Si tratta di un intervento legislativo, che ricerca un nuovo bilanciamento tra il potere esecutivo e quello giudiziario (rappresentato, in particolare dalle magistrature contabile e penale), nel tentativo di consegnare un’amministrazione più efficiente, in una reale dimensione di servizio al cittadino, anche rispetto alle molteplici prospettive di semplificazione, che pure derivano dal D.L. n. 76/2020, come convertito, con modificazioni, dalla L. n. 120/2020.

Alessandro Veronese

 

[1] Le felici locuzioni si devono a P. Urbani, Pianificare per accordi, in Rivista Giuridica dell’Edilizia, 4, 2005.

[2] In tal senso, L. D’Angelo, Il nuovo dolo erariale nelle prime decisioni del giudice contabile (nota a Corte Conti, Sez. I App., 2 settembre 2020, n. 234), in www.lexitalia.it; contra, Corte Conti, Sez. I App., 2.9.2020, n. 234, che ritiene l’art. 21, comma 1, da un lato, “a tempo”, come il comma 2, dall’altro, norma sostanziale e non processuale, quindi inapplicabile ai processi pendenti.

[3] Non è questa la sede per approfondire il tema della concorrente tutela civilistica, di fronte al giudice ordinario, con riferimento all’azione di responsabilità nei confronti del pubblico funzionario. Merita però ricordare che l’azione di responsabilità del pubblico funzionario può essere esercitata non solamente avanti la magistratura erariale, ma anche in sede di giurisdizione ordinaria, che rappresenta sede di tutela indipendente (Cass., SS.UU., ord. n. 16722/2020; id., ord. 24859/2019; in dottrina: M. Perin, Le modifiche (o soppressione) della responsabilità amministrativa per colpa grave. Saranno utili? Probabilmente no, in www.lexitalia, agosto 2020).

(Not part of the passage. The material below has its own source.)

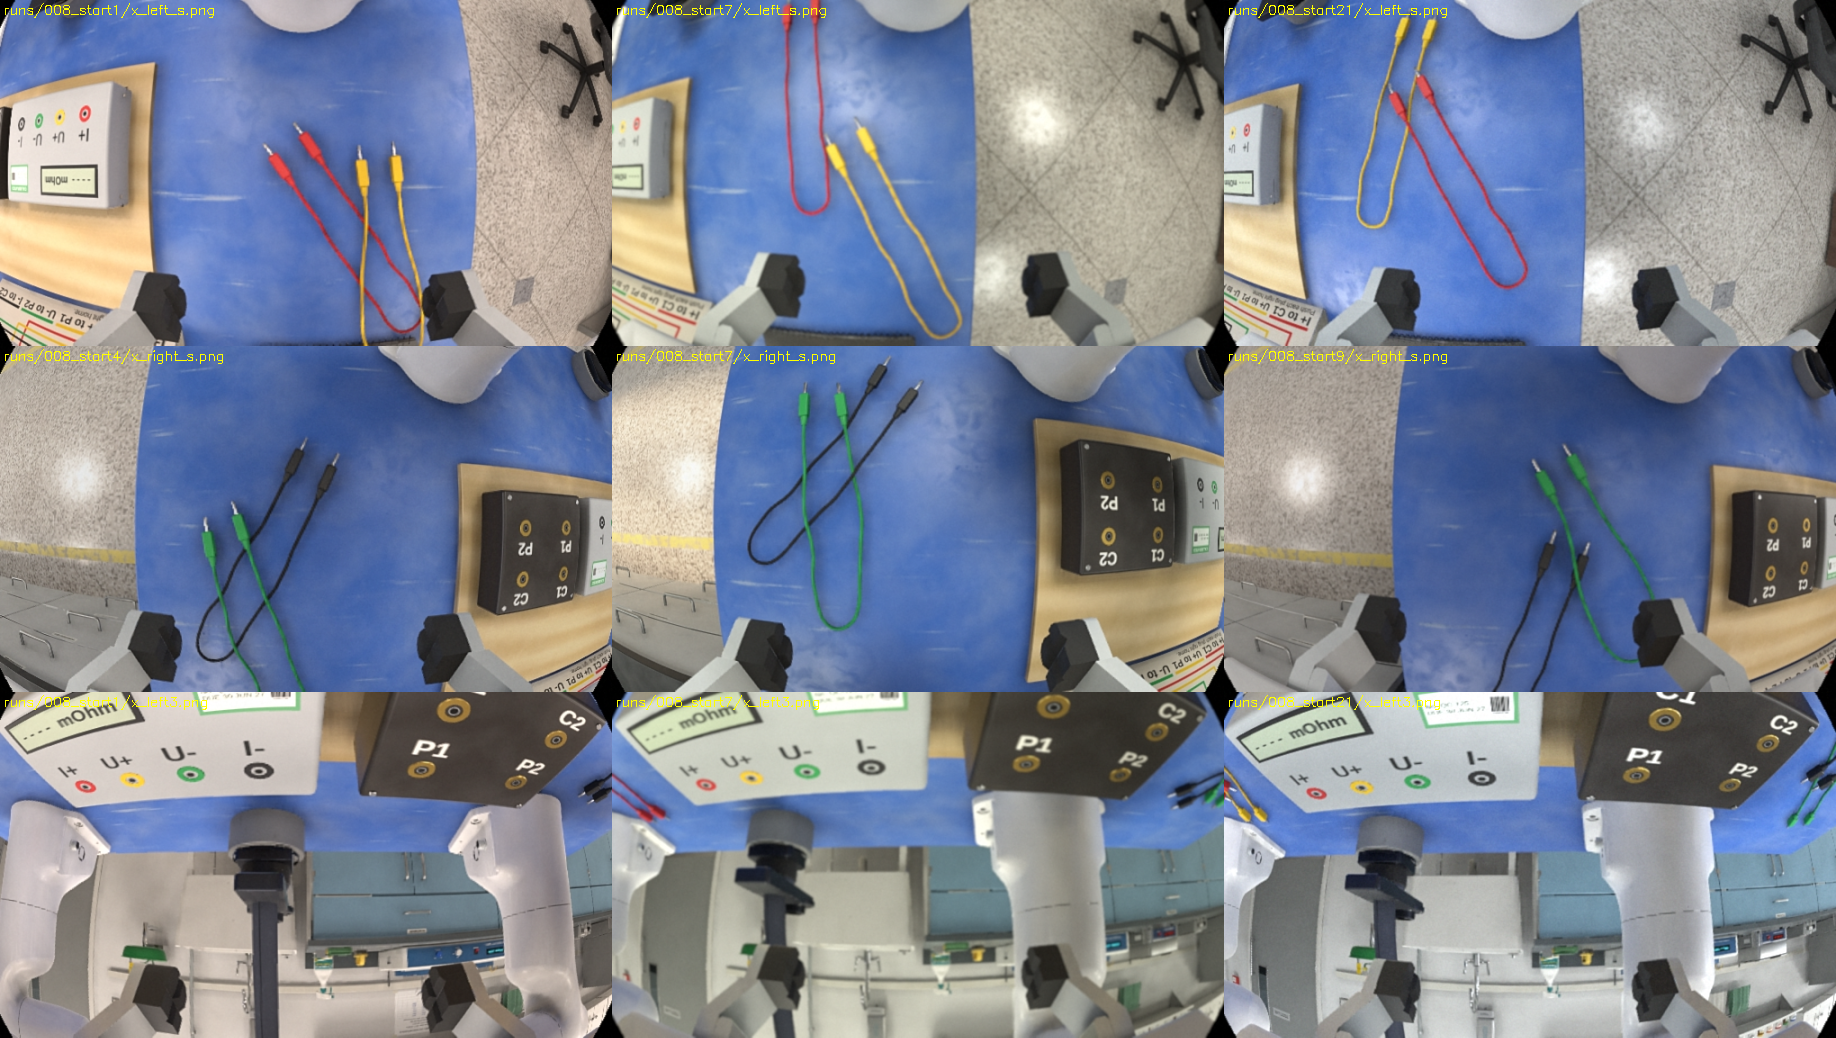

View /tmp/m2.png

[4] In dottrina v’è chi sostiene che, alla luce della vista ratio del decreto semplificazioni, l’omissione e l’inerzia possano generare responsabilità erariale anche per colpa semplice, non solo per colpa grave (L. D’Angelo, Danno erariale e c.d. “decreto semplificazioni”: i mobili confini della responsabilità amministrativo-contabile, in www.lexitalia, settembre 2020). La tesi è, certo, suggestiva, ma non pare condivisibile. Di regola la responsabilità erariale deriva dalla condotta dolosa o gravemente colposa, in via di eccezione (in forza della novella in commento) deriva – per il visto periodo – solo dalla condotta dolosa (per i fatti commissivi), salvo per i fatti omissivi e per l’inerzia, rispetto ai quali torna la regola, ossia responsabilità anche per colpa grave (oltre che per dolo); non pare potersi sostenere la responsabilità erariale per colpa semplice  rispetto alle condotte omissive o all’inerzia (elemento soggettivo non previsto né dalla disciplina di regola, né dalla disciplina d’eccezione).